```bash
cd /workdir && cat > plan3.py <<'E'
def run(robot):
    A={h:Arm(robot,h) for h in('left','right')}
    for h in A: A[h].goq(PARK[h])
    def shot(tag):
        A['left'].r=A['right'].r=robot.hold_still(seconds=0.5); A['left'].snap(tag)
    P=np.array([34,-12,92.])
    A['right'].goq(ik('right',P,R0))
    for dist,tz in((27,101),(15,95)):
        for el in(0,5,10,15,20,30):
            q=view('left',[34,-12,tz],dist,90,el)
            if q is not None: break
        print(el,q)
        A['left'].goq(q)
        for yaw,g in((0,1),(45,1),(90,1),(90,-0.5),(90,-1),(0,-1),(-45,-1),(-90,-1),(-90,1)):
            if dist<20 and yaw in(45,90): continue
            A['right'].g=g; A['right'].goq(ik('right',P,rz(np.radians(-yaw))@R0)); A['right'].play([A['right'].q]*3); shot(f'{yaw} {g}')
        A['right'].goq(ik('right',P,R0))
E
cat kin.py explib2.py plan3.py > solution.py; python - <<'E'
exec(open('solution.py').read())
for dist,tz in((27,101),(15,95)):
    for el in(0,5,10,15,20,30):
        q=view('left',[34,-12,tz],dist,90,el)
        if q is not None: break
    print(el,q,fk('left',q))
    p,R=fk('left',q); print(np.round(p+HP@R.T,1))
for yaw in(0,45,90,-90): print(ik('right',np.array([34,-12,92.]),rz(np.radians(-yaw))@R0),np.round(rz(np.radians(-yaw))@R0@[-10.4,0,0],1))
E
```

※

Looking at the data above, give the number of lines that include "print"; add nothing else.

4